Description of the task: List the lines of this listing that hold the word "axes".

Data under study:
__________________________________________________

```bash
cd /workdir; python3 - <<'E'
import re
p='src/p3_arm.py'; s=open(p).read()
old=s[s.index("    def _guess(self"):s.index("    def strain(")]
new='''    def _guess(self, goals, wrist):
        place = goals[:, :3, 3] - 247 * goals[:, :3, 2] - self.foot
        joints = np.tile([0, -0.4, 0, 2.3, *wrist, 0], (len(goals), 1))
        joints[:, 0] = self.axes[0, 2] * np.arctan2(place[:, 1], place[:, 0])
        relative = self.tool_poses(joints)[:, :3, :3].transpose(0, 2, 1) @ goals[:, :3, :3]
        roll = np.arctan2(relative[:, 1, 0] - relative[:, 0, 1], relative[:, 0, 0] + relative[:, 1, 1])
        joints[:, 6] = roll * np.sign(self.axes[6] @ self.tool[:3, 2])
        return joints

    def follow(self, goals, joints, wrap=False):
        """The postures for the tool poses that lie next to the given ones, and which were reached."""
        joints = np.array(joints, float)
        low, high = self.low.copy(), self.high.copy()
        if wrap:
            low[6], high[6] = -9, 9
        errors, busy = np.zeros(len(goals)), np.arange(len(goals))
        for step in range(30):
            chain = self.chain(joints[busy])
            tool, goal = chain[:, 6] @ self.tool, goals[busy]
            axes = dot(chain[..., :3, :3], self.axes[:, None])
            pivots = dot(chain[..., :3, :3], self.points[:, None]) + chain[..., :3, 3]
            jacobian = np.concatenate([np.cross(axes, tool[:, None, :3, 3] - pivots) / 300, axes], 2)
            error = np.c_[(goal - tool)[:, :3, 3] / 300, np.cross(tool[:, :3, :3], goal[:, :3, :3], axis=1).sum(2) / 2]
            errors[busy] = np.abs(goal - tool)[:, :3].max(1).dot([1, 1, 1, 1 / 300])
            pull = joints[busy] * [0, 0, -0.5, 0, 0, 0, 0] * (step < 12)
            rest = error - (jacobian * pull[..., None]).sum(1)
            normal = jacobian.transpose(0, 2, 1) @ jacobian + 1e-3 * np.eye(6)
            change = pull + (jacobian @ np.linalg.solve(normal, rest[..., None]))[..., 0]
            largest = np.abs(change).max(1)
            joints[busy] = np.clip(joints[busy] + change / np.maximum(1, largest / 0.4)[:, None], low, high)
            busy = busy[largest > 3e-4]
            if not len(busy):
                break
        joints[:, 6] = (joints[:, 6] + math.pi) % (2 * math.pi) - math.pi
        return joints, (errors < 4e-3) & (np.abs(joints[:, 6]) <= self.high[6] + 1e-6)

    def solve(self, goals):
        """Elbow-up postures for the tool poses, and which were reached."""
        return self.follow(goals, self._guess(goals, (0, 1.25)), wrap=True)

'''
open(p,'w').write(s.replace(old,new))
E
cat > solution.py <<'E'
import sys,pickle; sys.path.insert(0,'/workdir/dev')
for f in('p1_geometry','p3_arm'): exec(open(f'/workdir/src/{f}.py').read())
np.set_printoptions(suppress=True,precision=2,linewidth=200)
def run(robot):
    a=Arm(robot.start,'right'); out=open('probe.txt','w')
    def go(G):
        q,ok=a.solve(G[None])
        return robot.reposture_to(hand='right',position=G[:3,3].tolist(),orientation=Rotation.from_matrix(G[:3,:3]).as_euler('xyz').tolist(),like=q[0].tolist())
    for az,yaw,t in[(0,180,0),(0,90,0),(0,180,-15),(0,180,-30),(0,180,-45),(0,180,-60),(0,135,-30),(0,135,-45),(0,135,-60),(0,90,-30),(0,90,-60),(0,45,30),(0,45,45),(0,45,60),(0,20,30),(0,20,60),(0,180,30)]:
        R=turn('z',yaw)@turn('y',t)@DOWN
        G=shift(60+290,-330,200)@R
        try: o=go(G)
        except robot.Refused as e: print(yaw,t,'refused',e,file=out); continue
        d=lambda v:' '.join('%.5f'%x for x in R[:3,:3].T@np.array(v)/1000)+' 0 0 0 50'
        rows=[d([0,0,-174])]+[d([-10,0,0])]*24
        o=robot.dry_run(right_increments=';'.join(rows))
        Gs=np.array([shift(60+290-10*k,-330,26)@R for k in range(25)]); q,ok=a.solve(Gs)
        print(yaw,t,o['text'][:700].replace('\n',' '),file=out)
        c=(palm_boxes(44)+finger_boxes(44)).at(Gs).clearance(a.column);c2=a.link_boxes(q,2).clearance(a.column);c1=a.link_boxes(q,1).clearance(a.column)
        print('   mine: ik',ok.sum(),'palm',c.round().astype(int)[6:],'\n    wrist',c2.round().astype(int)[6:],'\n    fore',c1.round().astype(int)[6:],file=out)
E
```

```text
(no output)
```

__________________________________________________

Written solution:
        joints[:, 0] = self.axes[0, 2] * np.arctan2(place[:, 1], place[:, 0])
        joints[:, 6] = roll * np.sign(self.axes[6] @ self.tool[:3, 2])
            axes = dot(chain[..., :3, :3], self.axes[:, None])
            jacobian = np.concatenate([np.cross(axes, tool[:, None, :3, 3] - pivots) / 300, axes], 2)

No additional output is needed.